基調講演には、INDUSTRIAL-Xの八子知礼・代表取締役CEOが登壇、「製造現場のノウハウをフル活用するDX」をテーマに講演した。同社は、独自の「境目課題フレームワーク」を用い、プロセスと人、データとモノの間など物事の境目に必ず課題がある、という経験則から見えない課題を可視化し、解決に向けたDXアプローチを提供している。
INDUSTRIAL-X
代表取締役CEO 八子 知礼 氏
製造業は現在、資材コストの高騰、人材採用の難航、設備の老朽化に伴う稼働率低下、ベテランの退職による技能承継など、多くの課題に直面している。加えて、業務の属人化や紙帳票の多用、レガシーシステムのブラックボックス化など、デジタル化の遅れが顕著だと指摘する。
そこでDXで目指すべき姿として、八子氏は「デジタルツイン」の実現を強調する。これは、何が起こるか分からない現実の現場(アナログ環境)をデータ化して、デジタル空間で再現。デジタル上でシミュレーションや将来予測を行い、導き出した最適解を現場の新たな価値としてフィードバックしていくもの。
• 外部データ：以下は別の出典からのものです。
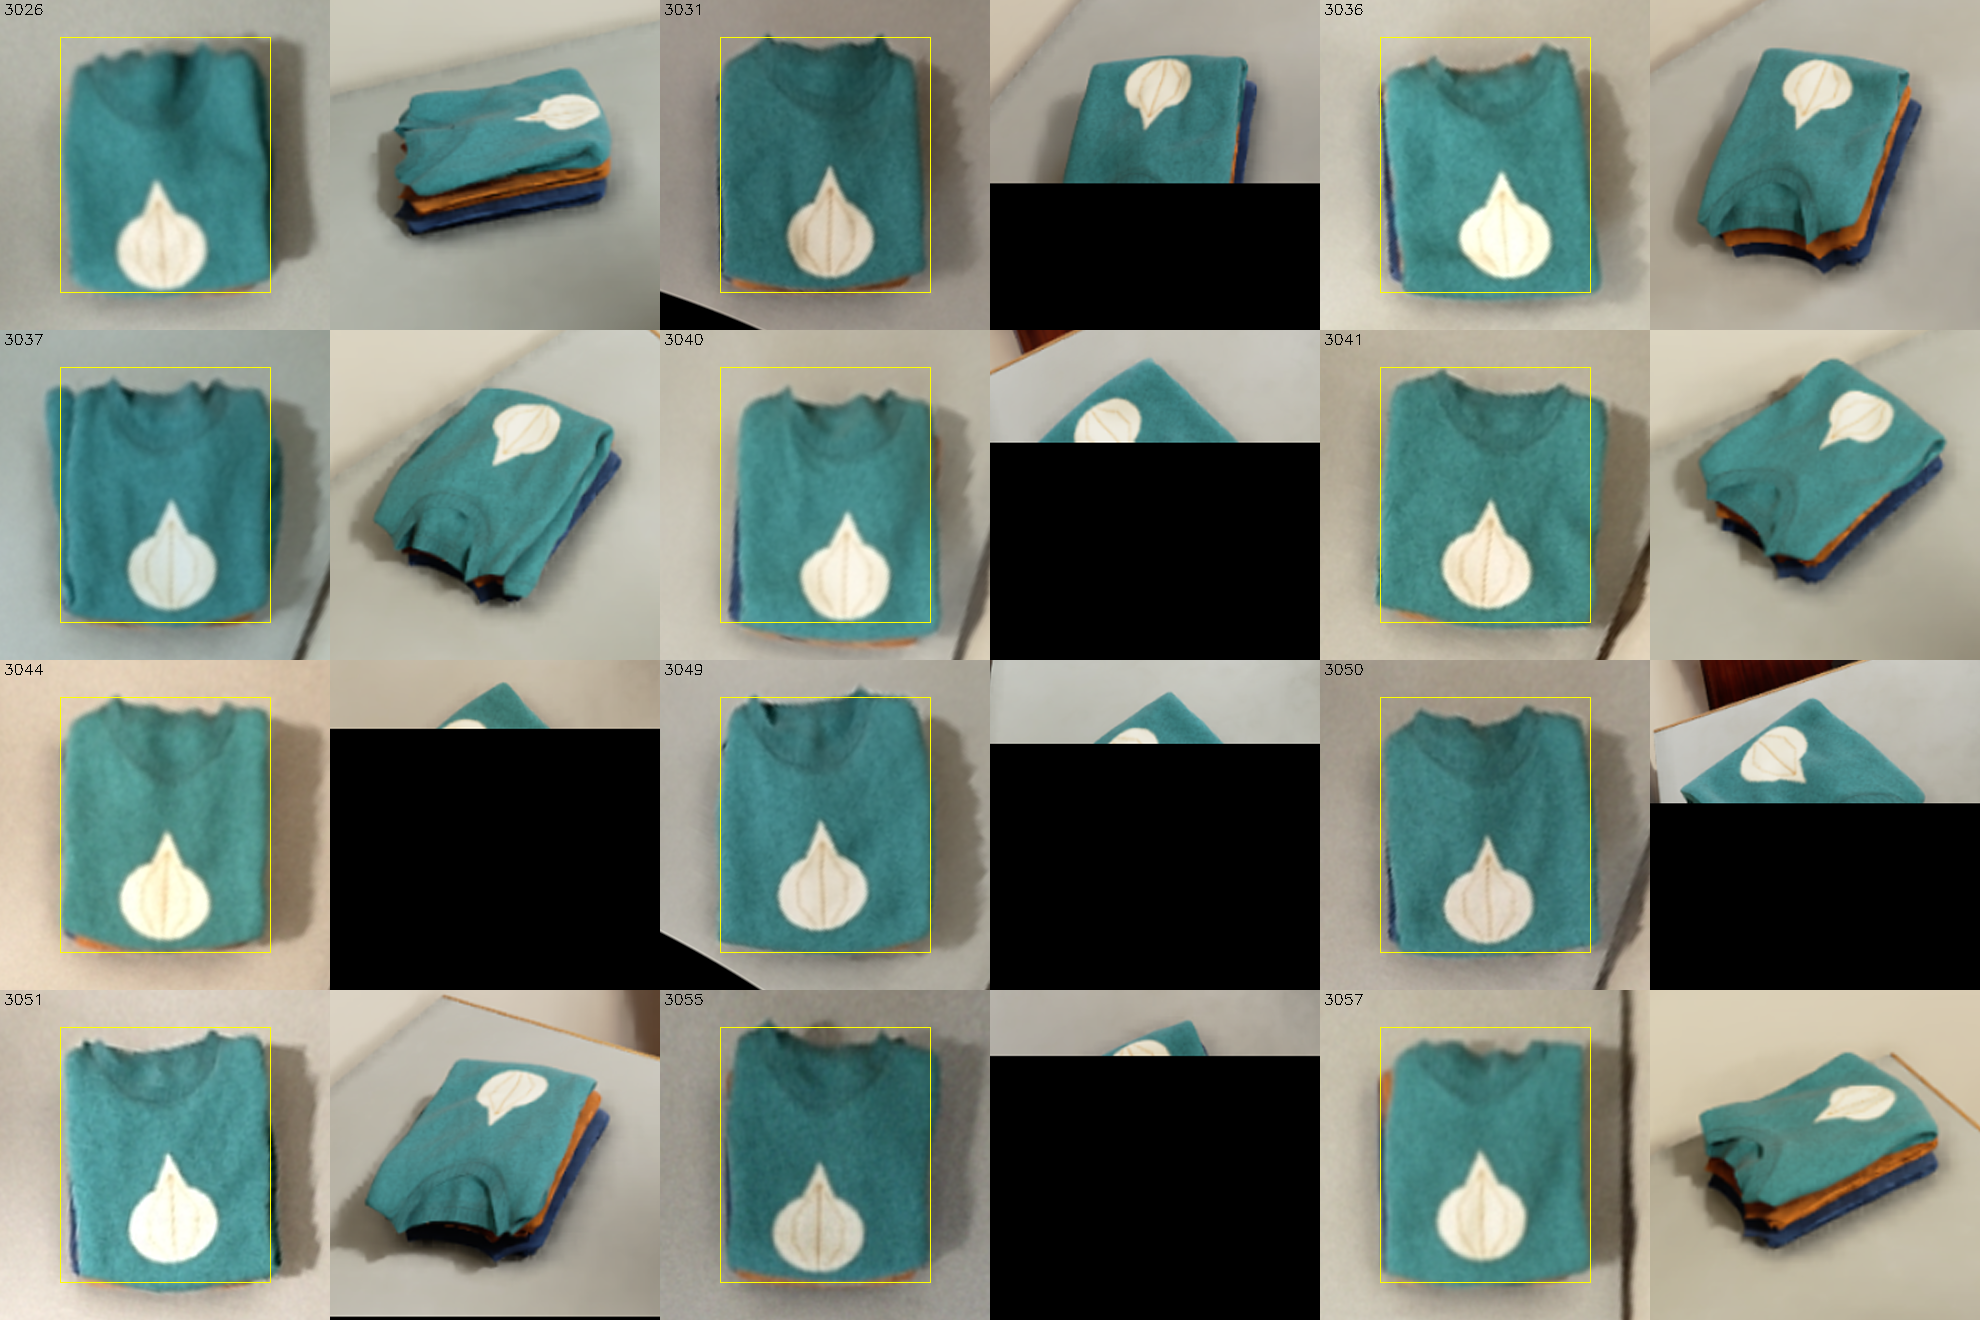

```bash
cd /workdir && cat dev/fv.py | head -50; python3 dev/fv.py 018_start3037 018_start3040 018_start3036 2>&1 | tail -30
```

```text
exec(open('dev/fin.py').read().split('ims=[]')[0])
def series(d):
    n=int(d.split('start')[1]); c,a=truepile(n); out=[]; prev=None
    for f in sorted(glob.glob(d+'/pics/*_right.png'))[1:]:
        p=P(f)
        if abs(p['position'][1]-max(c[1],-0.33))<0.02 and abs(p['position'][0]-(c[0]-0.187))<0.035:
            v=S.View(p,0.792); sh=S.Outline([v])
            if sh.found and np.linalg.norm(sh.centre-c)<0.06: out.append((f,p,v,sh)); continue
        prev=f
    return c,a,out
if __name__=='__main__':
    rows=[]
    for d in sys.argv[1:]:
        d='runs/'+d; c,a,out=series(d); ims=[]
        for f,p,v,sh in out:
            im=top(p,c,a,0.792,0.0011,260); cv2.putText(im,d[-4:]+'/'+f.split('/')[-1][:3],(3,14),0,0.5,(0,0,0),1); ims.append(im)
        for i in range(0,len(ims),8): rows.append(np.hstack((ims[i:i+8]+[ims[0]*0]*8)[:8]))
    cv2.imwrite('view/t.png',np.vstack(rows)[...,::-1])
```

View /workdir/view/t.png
これにより、「日本の製造業が頼ってきた勘・コツ・経験・気合い・根性といったノウハウを数値化し、確実に継承していくことが可能になる」という。
さらに、スマートファクトリーのロードマップとして「Smart Factory of the Future(SFoF)」モデルを提示。IoTデータの収集・蓄積から始まり、可視化、遠隔化、自律化、そして最終的には工場全体でオンデマンド製造、さらに業界、社会とのエコシステム化に至る7段階のステップを中長期的に見据える必要性を説いた。
次いで八子氏は生成AIの普及を挙げて、2027年頃にはさまざまな用途に使える「AGI(汎用人工知能)」時代の到来を予測。「早晩このAGIがビジネスに対して非常に大きなインパクトを及ぼす」と語り、AIが人間の代理人として自律的に業務を遂行する「AIエージェント」へのシフトが起こると指摘した。製造業では、リアルタイムな設備データや稼働データと、手順書などの静的(スタティック)なデータを連携させ、「AI工場長」といったエージェントの構築が重要になる。そのためには、過去20年間放置されてきた紙帳票のデジタル化など終わっていない宿題を速やかに片付け、AIによるデータドリブンな経営を整備していくことが急務になる。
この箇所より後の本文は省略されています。